Il protège le produit, facilite le transport et participe à l’image de la boutique. Mais certains emballages peuvent être difficiles à recycler, notamment lorsqu’ils associent papier, plastique, film, dorure ou support plastifié.
Les professionnels peuvent commencer par vérifier :
- les boîtes pâtissières avec fenêtre ;
- les supports à gâteaux ;
- les sachets sandwichs ;
- les emballages snacking ;
- les films de protection ;
- les sacs boutique.
Une réduction du nombre de références peut aussi simplifier les achats et faciliter le passage vers des emballages plus responsables.
Traiteurs et hôtels : penser usage et retour
Les traiteurs utilisent souvent des emballages très visibles : plateaux, coffrets, verrines, contenants individuels, films et calages.
Ils peuvent étudier des solutions réutilisables, notamment pour les prestations d’entreprise ou les événements récurrents.
Les hôtels sont aussi concernés par les petits-déjeuners, le room service, les offres à emporter et les produits d’accueil. Les formats individuels, souvent pratiques, doivent être réévalués à la lumière des nouvelles exigences environnementales.
Dans les deux cas, l’objectif est de trouver le bon équilibre entre praticité, hygiène, présentation et réduction des déchets.
Communiquer avec précision
Les emballages responsables peuvent être valorisés auprès des clients, mais la communication doit rester prudente.
Il vaut mieux éviter les formules trop vagues comme “emballage écologique” ou “zéro impact”.
Des messages plus précis sont préférables :
- “Emballage recyclable selon les consignes locales de tri.”
- “Réduction progressive de nos emballages à usage unique.”

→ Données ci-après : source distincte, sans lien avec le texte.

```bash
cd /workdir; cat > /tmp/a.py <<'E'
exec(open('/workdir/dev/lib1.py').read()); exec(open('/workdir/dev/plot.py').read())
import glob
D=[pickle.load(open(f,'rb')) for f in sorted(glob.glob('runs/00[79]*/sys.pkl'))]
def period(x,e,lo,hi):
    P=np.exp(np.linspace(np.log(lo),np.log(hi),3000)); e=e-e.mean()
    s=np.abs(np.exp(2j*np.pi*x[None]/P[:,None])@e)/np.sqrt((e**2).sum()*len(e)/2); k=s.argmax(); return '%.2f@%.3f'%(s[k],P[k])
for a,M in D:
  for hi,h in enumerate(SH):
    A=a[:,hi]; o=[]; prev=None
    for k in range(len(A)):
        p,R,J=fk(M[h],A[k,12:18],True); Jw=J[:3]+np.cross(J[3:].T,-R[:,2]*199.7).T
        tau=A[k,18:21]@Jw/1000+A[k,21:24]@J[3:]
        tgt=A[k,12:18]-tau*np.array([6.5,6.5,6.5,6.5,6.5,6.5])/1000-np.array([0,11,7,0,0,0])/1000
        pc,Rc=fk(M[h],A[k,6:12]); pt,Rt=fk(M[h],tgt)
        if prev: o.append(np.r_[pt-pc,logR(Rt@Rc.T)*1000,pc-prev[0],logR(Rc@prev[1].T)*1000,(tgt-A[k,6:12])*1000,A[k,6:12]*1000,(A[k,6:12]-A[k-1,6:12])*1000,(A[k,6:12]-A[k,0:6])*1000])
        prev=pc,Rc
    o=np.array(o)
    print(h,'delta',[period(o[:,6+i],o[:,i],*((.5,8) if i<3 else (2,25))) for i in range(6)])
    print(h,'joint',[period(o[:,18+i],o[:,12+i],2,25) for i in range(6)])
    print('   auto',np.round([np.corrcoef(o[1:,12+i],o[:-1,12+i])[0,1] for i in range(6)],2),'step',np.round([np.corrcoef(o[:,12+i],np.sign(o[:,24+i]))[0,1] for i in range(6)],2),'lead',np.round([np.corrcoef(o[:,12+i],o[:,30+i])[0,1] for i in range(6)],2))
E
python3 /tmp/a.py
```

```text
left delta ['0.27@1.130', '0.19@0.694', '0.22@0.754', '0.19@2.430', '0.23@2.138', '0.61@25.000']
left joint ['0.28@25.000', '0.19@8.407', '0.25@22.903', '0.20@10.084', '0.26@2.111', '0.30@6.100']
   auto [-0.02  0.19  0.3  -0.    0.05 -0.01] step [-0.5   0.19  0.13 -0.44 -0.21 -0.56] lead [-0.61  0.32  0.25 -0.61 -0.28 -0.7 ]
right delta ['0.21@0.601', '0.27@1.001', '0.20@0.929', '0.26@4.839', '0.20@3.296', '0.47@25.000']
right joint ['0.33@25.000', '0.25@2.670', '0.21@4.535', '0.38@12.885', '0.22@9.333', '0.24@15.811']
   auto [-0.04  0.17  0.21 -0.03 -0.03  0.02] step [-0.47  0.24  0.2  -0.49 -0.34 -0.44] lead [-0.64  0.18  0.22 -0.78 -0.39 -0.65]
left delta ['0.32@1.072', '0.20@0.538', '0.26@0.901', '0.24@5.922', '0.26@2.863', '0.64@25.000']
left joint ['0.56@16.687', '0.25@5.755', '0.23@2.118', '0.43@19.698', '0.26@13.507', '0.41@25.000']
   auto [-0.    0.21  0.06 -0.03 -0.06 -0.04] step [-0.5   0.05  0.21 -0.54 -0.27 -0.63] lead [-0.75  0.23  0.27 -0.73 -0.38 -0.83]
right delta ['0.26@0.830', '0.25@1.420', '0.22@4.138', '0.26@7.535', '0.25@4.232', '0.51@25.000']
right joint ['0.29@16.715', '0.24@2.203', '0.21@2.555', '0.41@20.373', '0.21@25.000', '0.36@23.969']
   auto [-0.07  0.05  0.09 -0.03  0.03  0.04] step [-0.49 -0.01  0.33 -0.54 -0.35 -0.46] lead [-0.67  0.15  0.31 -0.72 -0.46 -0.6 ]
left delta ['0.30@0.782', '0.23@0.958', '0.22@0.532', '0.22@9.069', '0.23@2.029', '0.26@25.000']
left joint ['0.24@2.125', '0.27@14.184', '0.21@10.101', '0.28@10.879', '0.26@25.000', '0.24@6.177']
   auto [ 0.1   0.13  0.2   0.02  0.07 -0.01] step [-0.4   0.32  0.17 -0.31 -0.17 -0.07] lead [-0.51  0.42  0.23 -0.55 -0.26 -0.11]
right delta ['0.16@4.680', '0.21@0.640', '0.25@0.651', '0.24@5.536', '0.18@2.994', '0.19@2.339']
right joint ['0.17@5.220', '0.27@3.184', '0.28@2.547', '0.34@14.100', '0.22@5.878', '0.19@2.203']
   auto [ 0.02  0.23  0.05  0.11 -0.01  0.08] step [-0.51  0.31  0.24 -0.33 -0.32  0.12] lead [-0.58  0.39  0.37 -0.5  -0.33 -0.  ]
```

- “Nous travaillons avec nos fournisseurs pour améliorer nos emballages.”
- “Une solution réutilisable est proposée sur certaines offres.”
La transparence est plus crédible qu’un slogan trop général.
Checklist pour préparer son établissement
Avant de changer ses emballages, les professionnels peuvent suivre quelques étapes simples :
- Lister tous les emballages utilisés
Vente à emporter, livraison, boutique, traiteur, room service. - Identifier les plus gros volumes
Ce sont souvent eux qui ont le plus d’impact économique et environnemental. - Demander les fiches techniques aux fournisseurs
Composition, recyclabilité, consignes de tri, contact alimentaire. - Repérer les emballages complexes
Multicouches, plastifiés, trop grands ou difficiles à trier. - Réduire les emballages inutiles
Double emballage, formats surdimensionnés, éléments décoratifs non essentiels. - Tester des alternatives
Recyclables, réutilisables ou mieux adaptées aux usages. - Former les équipes
Les salariés doivent savoir expliquer les nouveaux choix aux clients.
À retenir
Les nouvelles exigences européennes sur les emballages vont progressivement transformer les pratiques des restaurants, boulangeries-pâtisseries, traiteurs, hôtels, snacks et commerces alimentaires.
Le bon réflexe est d’anticiper : faire l’inventaire de ses emballages, interroger ses fournisseurs, réduire les formats inutiles et choisir des solutions plus faciles à trier ou recycler.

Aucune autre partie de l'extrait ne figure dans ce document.